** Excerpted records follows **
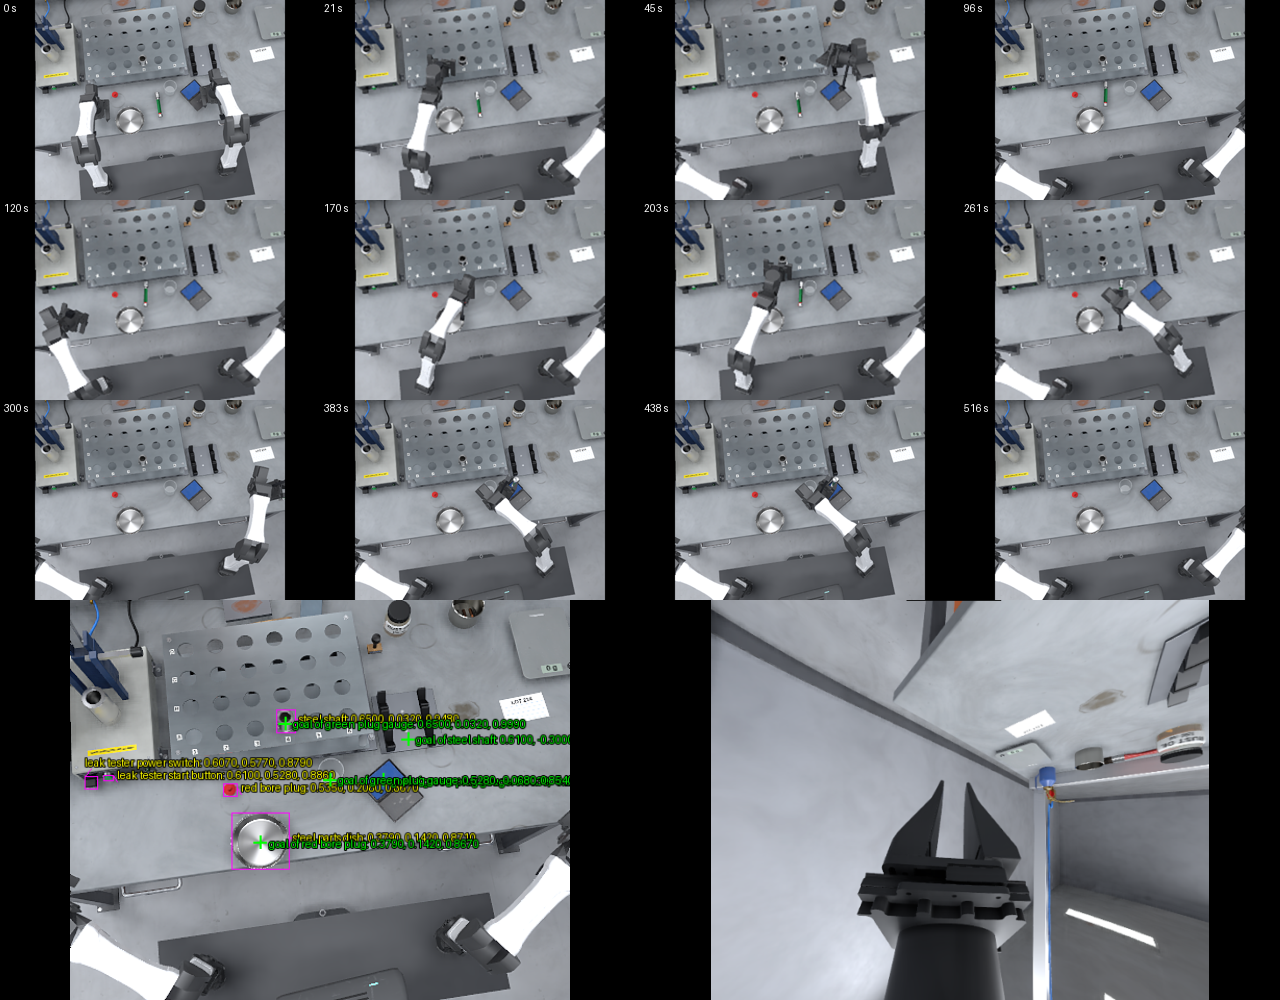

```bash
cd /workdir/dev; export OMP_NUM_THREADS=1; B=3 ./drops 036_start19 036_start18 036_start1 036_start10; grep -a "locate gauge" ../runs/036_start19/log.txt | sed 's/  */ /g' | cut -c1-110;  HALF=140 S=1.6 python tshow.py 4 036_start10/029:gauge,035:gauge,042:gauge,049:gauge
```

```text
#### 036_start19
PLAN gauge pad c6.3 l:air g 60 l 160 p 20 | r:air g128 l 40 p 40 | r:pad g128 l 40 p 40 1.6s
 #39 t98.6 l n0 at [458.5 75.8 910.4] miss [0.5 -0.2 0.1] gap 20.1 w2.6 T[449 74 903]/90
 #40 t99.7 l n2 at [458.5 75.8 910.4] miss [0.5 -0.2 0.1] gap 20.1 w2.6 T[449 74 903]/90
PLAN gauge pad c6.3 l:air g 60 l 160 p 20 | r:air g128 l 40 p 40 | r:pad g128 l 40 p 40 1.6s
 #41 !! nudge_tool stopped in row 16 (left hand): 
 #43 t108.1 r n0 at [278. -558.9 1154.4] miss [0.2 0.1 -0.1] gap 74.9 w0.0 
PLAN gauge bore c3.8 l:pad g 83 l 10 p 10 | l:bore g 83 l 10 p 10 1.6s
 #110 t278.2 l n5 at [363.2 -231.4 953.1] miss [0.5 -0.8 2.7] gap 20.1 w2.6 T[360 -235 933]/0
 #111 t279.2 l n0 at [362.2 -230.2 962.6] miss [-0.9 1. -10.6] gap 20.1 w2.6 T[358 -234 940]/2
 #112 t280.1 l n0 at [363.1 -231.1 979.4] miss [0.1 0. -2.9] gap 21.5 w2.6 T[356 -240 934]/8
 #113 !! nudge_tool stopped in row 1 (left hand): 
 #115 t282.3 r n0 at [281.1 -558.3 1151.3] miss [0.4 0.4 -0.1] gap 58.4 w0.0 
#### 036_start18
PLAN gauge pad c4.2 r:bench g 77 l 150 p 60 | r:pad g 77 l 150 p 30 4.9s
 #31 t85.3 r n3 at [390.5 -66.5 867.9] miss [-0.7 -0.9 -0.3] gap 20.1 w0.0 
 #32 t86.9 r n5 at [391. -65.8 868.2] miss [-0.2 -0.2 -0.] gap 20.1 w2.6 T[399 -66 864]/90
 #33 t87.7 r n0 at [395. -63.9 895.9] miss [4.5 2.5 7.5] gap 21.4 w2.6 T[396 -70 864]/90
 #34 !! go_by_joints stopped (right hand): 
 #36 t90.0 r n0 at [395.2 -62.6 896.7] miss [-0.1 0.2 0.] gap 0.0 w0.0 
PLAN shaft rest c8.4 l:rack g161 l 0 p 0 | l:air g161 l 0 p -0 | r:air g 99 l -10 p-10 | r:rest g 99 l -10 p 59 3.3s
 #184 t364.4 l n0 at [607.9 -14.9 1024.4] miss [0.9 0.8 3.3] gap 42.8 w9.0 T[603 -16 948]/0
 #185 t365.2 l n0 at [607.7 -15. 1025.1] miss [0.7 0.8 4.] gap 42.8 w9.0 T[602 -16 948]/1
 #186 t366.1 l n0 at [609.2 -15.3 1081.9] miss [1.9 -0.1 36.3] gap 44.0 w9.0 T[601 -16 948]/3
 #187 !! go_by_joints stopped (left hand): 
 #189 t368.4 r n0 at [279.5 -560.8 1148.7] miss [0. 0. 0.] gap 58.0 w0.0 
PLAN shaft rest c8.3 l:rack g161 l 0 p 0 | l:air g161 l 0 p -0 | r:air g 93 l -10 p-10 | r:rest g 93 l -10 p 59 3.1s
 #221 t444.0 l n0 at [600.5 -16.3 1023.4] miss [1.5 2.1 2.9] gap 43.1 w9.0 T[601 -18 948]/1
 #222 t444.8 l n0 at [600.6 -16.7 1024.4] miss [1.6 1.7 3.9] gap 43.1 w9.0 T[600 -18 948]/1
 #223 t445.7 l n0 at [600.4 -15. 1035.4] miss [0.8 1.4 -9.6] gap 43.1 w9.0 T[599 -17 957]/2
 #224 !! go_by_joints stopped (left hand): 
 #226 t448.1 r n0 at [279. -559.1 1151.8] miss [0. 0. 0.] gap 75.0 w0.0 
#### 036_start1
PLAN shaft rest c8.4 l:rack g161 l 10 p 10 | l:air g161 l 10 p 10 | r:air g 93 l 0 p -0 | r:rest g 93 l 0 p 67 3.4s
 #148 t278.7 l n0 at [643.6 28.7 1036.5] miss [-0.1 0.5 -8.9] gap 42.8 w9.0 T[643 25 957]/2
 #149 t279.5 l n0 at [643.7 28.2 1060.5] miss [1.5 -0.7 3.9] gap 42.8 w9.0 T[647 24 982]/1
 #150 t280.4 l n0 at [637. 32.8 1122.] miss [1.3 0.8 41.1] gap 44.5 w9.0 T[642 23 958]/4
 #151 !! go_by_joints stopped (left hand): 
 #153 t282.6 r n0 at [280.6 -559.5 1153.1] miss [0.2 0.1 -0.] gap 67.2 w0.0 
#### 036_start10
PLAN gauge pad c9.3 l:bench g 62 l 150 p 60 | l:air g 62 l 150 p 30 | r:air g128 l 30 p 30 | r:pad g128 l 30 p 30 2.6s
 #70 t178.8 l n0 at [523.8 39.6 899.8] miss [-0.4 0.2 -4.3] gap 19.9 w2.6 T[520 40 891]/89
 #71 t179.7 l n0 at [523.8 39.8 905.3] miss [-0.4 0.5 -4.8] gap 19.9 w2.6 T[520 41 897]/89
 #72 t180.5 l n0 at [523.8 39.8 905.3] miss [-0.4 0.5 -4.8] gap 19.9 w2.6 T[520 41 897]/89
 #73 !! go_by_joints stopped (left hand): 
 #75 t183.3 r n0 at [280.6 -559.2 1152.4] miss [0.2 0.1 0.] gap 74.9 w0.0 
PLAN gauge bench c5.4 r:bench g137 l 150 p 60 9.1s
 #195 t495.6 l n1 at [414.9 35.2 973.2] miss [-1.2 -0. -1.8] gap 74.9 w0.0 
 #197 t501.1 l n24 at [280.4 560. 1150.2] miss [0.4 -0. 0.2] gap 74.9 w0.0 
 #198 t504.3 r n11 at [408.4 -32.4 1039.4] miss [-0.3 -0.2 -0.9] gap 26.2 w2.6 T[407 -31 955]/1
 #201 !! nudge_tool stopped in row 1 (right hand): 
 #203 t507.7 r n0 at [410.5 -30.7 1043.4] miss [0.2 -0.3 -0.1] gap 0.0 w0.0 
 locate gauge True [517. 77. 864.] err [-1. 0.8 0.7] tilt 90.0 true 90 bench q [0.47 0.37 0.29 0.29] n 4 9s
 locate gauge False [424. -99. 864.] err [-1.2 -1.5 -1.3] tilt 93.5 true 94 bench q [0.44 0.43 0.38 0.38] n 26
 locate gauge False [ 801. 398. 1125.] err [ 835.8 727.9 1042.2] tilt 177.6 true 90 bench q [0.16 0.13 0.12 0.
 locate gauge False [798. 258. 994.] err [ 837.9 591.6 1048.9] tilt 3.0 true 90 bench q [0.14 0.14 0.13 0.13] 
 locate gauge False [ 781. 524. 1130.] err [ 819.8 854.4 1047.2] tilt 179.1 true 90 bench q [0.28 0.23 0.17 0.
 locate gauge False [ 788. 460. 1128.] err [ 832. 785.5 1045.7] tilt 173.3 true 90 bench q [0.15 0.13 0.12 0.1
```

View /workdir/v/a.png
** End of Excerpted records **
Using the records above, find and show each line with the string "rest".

PLAN shaft rest c8.4 l:rack g161 l 0 p 0 | l:air g161 l 0 p -0 | r:air g 99 l -10 p-10 | r:rest g 99 l -10 p 59 3.3s
PLAN shaft rest c8.3 l:rack g161 l 0 p 0 | l:air g161 l 0 p -0 | r:air g 93 l -10 p-10 | r:rest g 93 l -10 p 59 3.1s
PLAN shaft rest c8.4 l:rack g161 l 10 p 10 | l:air g161 l 10 p 10 | r:air g 93 l 0 p -0 | r:rest g 93 l 0 p 67 3.4s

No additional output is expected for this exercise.